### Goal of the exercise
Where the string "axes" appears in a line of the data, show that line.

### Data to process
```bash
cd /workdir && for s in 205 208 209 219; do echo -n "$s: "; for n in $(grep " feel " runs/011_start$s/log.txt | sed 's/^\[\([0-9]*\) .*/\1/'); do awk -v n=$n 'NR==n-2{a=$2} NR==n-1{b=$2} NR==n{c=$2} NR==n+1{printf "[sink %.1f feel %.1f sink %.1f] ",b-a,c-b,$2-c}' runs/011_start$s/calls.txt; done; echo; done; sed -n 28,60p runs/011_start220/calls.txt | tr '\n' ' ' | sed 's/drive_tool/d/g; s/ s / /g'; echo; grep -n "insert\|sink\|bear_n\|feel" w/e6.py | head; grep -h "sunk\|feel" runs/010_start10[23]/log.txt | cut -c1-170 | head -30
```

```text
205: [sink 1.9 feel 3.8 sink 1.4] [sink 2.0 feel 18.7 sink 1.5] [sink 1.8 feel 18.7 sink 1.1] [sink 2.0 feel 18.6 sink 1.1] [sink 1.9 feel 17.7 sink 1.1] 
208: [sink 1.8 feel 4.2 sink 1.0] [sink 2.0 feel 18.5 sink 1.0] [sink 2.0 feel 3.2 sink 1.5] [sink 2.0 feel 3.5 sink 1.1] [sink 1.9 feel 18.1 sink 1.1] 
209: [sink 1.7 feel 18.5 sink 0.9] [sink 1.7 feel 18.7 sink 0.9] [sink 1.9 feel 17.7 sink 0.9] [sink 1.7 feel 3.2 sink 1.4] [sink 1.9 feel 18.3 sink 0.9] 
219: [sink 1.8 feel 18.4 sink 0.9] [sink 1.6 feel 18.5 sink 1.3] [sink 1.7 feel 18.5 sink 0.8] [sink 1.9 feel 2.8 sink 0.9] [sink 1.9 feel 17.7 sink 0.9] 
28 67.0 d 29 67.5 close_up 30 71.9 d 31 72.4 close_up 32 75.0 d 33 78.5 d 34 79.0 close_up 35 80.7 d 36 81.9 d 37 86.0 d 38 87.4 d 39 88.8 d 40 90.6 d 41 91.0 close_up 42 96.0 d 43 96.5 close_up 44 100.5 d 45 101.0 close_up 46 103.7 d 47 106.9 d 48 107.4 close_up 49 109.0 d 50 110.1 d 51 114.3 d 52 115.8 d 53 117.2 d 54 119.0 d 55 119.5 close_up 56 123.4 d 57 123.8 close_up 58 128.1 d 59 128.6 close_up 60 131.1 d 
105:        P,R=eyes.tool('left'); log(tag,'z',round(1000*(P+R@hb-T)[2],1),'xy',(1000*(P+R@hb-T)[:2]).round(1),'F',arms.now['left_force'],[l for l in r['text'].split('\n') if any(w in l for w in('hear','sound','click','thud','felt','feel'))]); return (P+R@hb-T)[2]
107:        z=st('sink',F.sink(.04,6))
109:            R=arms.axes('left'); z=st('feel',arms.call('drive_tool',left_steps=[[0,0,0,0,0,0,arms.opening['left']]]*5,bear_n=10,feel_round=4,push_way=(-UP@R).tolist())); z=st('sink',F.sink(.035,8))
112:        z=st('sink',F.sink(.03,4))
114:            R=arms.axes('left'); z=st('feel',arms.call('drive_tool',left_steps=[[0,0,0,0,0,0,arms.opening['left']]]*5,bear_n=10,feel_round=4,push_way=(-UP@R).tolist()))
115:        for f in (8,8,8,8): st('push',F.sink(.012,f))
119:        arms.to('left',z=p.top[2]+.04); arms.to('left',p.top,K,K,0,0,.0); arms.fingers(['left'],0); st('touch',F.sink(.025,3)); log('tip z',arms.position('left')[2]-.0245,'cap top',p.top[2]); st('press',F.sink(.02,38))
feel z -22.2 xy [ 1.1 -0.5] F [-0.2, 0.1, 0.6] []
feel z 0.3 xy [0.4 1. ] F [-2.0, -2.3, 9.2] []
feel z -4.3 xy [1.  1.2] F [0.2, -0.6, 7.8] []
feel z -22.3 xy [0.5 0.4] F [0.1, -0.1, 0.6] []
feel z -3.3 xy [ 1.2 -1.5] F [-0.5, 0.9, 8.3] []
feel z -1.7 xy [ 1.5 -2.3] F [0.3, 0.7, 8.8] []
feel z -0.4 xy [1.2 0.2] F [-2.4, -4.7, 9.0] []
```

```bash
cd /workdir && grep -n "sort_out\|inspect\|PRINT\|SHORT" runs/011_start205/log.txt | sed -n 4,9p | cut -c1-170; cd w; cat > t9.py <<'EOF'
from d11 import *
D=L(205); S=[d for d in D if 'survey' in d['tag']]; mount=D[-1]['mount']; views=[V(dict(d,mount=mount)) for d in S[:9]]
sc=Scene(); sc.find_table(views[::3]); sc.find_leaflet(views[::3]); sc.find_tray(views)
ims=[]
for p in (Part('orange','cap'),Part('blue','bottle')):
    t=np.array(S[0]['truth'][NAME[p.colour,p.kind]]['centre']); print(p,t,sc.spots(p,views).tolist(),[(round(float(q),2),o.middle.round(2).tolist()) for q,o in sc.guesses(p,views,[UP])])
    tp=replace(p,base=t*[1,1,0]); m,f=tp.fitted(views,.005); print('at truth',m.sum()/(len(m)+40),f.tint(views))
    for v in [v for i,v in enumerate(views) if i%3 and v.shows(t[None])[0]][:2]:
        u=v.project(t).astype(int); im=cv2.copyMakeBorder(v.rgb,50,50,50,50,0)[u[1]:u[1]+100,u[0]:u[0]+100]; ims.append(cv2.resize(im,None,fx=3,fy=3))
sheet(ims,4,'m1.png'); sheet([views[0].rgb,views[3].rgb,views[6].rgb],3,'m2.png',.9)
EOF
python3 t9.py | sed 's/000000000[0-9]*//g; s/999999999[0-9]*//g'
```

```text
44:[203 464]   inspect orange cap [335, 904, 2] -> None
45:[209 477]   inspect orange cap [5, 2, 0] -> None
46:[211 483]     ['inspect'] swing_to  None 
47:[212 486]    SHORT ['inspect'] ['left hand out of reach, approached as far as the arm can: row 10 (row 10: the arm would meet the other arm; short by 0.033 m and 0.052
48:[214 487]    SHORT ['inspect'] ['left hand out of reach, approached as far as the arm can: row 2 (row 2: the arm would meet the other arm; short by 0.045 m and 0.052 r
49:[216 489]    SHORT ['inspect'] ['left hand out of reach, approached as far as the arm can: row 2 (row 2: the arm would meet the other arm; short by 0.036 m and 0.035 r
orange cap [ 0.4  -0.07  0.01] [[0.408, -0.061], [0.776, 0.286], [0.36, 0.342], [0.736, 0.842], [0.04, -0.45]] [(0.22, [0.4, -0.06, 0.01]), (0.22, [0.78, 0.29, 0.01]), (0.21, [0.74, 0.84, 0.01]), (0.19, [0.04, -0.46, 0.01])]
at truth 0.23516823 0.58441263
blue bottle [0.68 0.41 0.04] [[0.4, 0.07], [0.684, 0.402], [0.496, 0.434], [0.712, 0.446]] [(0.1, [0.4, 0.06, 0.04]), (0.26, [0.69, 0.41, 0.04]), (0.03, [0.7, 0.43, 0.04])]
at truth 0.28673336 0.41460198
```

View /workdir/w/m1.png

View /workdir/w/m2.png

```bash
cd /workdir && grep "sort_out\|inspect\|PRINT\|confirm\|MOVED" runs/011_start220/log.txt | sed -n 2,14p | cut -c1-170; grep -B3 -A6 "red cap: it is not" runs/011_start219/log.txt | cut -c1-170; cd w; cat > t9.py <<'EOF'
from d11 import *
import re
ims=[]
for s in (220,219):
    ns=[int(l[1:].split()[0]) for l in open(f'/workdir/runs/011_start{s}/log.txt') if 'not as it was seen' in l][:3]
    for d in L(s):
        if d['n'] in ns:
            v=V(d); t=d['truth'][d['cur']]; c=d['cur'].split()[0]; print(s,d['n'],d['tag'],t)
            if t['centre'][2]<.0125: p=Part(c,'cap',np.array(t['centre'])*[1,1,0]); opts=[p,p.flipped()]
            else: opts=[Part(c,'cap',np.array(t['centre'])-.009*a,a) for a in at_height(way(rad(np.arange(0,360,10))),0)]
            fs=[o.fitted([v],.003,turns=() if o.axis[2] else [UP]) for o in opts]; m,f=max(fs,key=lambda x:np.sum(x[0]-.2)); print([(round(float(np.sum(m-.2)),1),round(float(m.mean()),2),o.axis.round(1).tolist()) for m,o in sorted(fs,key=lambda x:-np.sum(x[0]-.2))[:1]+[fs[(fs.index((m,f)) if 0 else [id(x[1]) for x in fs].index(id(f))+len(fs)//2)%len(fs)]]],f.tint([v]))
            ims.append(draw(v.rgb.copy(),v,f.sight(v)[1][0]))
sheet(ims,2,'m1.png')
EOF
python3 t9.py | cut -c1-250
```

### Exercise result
109:            R=arms.axes('left'); z=st('feel',arms.call('drive_tool',left_steps=[[0,0,0,0,0,0,arms.opening['left']]]*5,bear_n=10,feel_round=4,push_way=(-UP@R).tolist())); z=st('sink',F.sink(.035,8))
114:            R=arms.axes('left'); z=st('feel',arms.call('drive_tool',left_steps=[[0,0,0,0,0,0,arms.opening['left']]]*5,bear_n=10,feel_round=4,push_way=(-UP@R).tolist()))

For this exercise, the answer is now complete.